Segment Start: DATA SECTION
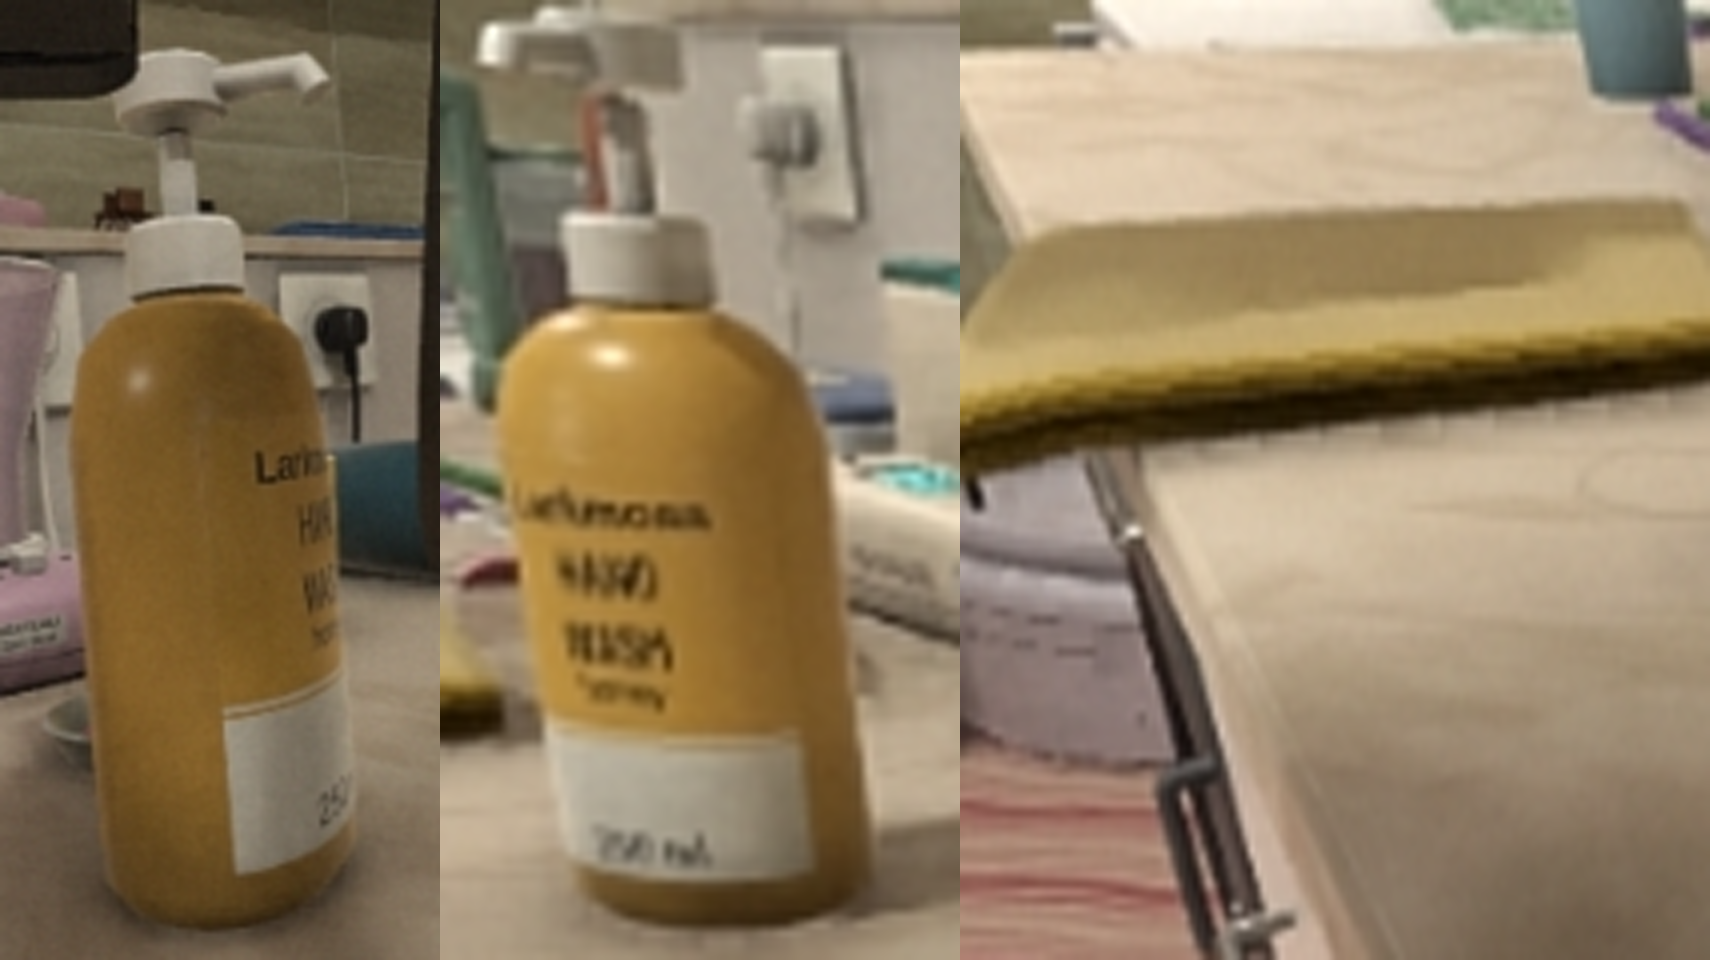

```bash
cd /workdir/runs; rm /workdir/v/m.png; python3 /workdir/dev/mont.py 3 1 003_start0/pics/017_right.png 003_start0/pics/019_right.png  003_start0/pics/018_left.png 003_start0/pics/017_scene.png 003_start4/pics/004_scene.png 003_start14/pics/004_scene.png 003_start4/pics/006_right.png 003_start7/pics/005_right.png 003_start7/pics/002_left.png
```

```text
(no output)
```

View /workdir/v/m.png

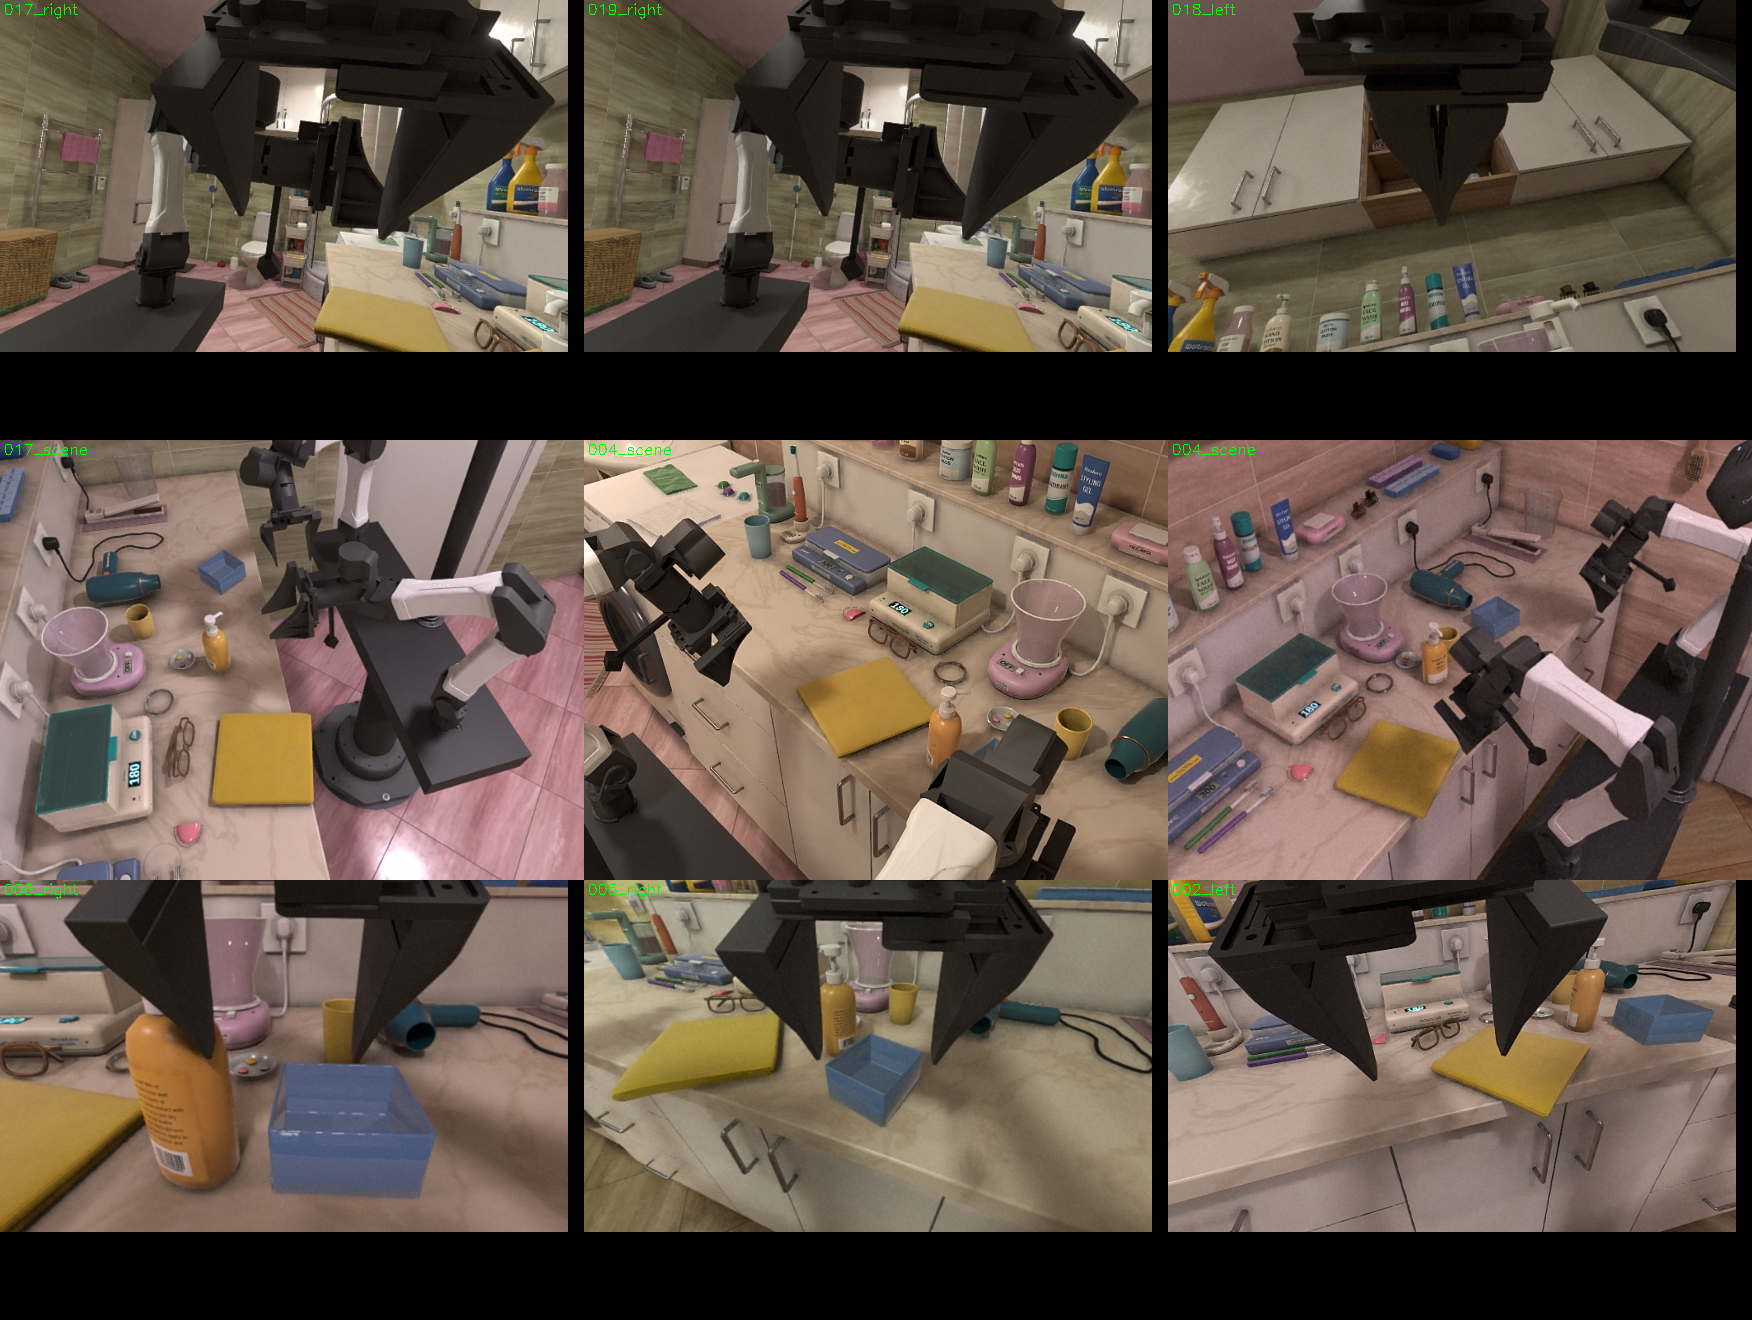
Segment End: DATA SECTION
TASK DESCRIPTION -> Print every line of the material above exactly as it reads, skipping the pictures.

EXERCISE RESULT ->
```bash
cd /workdir/runs; rm /workdir/v/m.png; python3 /workdir/dev/mont.py 3 1 003_start0/pics/017_right.png 003_start0/pics/019_right.png  003_start0/pics/018_left.png 003_start0/pics/017_scene.png 003_start4/pics/004_scene.png 003_start14/pics/004_scene.png 003_start4/pics/006_right.png 003_start7/pics/005_right.png 003_start7/pics/002_left.png
```

```text
(no output)
```

View /workdir/v/m.png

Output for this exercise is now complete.